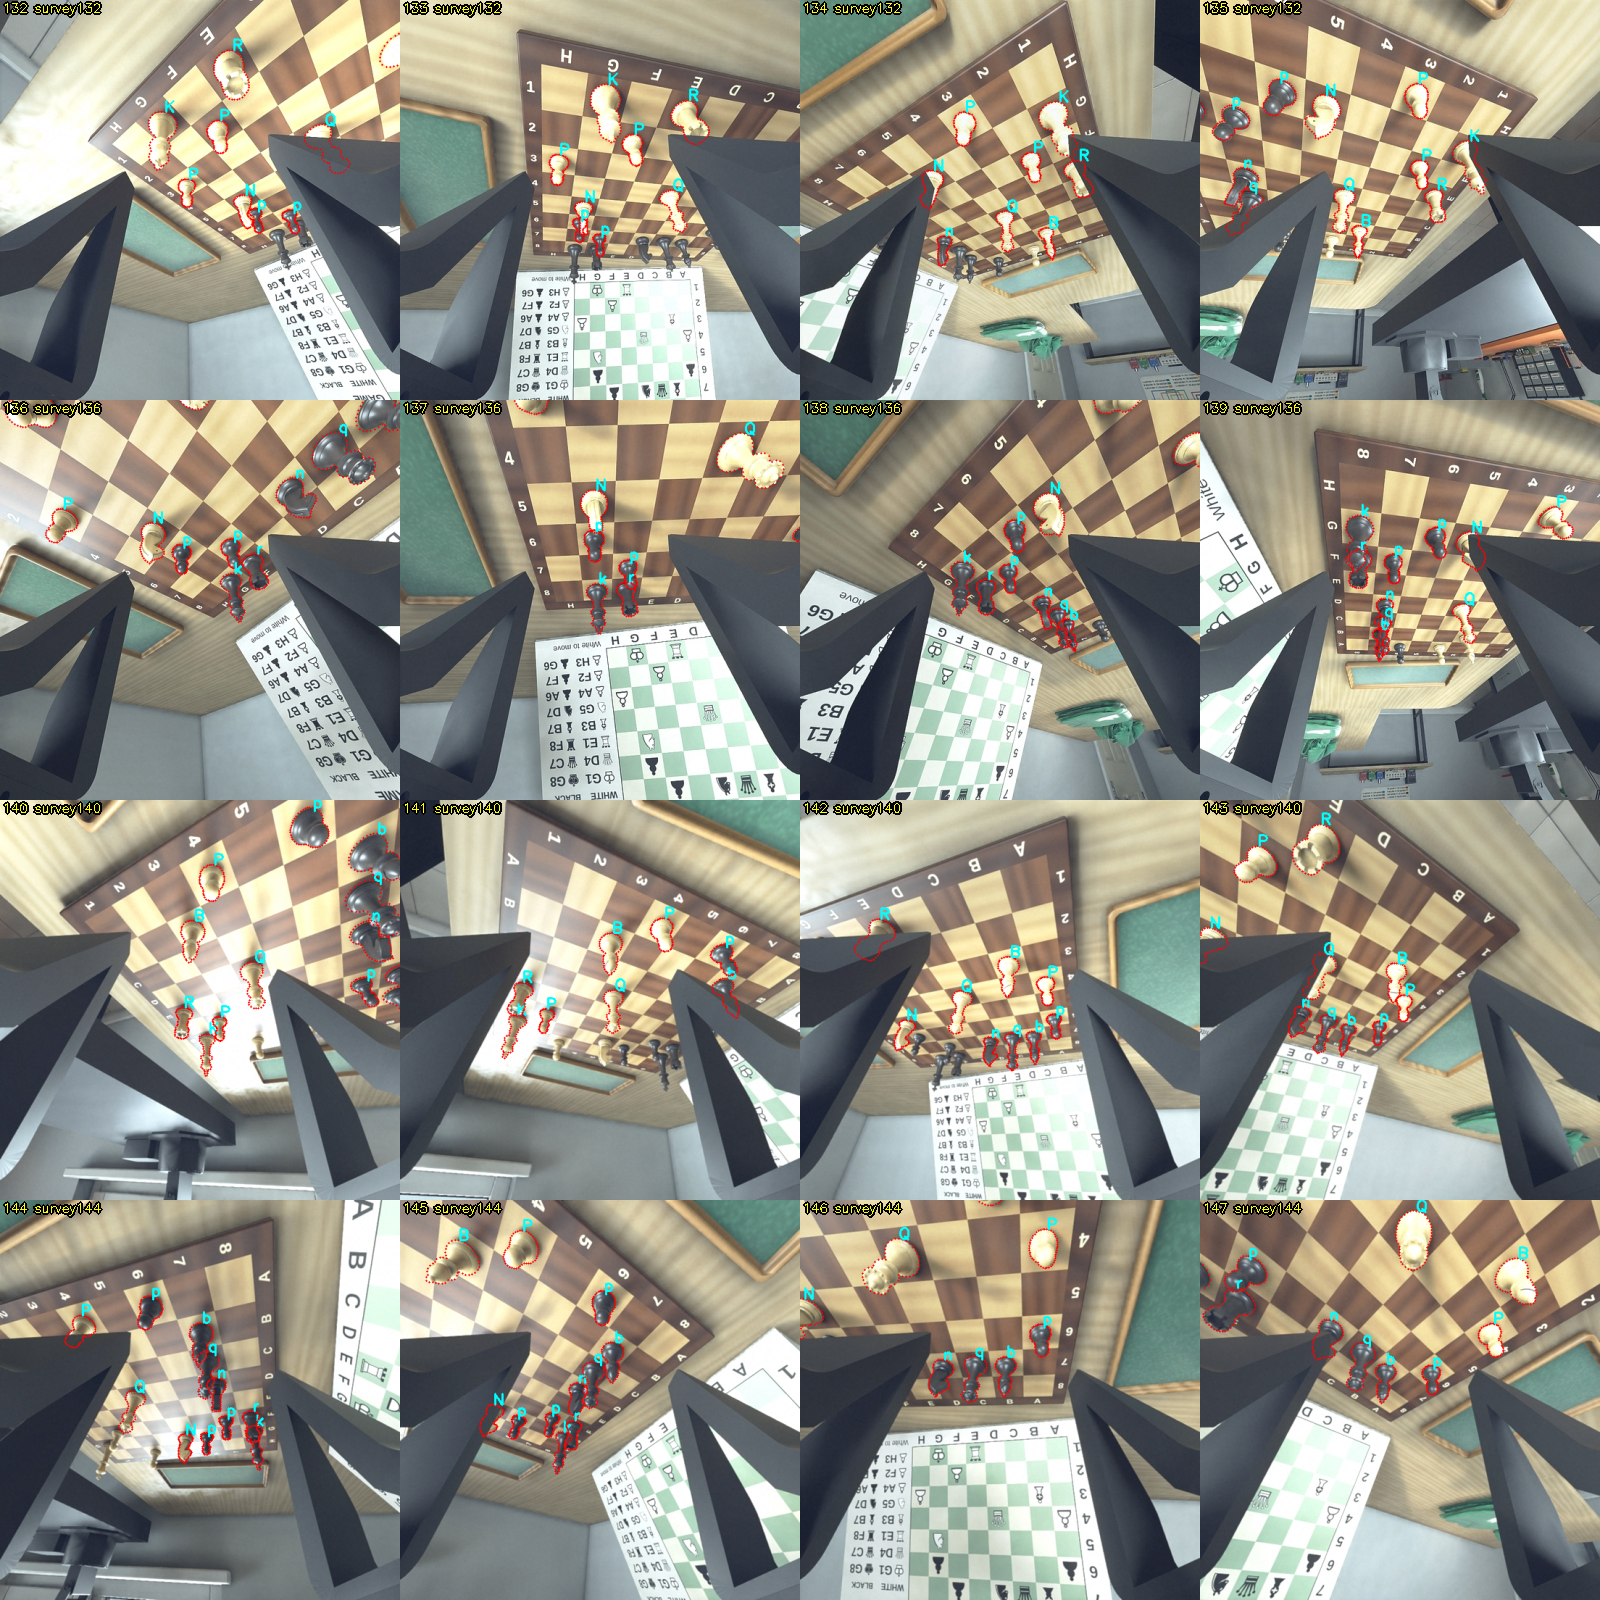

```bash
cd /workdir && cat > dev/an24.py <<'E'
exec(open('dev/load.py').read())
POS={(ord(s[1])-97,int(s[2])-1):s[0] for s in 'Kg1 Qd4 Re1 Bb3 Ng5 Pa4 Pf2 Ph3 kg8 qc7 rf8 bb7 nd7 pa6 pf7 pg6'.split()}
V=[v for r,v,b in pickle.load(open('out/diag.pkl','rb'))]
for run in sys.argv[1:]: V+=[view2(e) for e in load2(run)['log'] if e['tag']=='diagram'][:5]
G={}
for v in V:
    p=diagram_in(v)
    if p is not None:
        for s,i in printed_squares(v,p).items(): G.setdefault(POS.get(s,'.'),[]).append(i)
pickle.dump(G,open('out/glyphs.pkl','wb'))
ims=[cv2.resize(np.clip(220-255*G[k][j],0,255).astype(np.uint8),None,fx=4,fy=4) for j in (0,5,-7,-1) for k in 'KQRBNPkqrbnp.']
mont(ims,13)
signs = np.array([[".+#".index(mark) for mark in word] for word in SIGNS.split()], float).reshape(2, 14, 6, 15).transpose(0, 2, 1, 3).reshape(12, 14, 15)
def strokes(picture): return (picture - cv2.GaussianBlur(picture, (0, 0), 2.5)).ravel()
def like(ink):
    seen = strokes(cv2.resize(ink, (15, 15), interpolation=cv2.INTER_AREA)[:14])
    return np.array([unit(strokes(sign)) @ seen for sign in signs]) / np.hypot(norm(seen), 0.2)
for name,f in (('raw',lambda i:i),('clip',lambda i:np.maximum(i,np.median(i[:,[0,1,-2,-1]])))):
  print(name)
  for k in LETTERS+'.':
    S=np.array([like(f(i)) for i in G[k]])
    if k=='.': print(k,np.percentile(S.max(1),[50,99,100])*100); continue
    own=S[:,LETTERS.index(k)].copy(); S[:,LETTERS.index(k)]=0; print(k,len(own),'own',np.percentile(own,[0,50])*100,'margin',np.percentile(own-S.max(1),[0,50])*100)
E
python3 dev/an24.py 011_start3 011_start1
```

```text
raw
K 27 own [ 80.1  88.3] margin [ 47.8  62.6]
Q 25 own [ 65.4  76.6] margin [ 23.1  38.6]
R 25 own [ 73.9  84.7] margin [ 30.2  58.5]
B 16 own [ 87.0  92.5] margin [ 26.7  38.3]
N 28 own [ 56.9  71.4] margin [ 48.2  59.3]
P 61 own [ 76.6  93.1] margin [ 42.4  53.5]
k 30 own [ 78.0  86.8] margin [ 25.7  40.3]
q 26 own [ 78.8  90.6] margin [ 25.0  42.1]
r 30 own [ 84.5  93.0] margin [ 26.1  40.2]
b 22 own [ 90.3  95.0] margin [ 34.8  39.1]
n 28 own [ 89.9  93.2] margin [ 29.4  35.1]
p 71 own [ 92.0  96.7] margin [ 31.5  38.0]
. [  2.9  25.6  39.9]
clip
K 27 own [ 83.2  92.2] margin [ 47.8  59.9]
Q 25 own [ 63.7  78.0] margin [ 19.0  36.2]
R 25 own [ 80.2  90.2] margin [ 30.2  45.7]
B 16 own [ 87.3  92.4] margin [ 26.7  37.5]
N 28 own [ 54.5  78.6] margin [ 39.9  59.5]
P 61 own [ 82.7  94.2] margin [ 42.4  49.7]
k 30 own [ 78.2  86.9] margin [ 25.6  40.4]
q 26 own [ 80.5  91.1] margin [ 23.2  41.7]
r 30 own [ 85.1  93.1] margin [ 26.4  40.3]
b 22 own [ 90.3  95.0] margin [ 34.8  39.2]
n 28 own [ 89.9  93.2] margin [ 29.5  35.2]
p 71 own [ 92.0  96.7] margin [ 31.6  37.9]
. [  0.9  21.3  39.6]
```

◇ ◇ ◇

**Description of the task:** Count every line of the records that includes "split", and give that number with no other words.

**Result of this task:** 2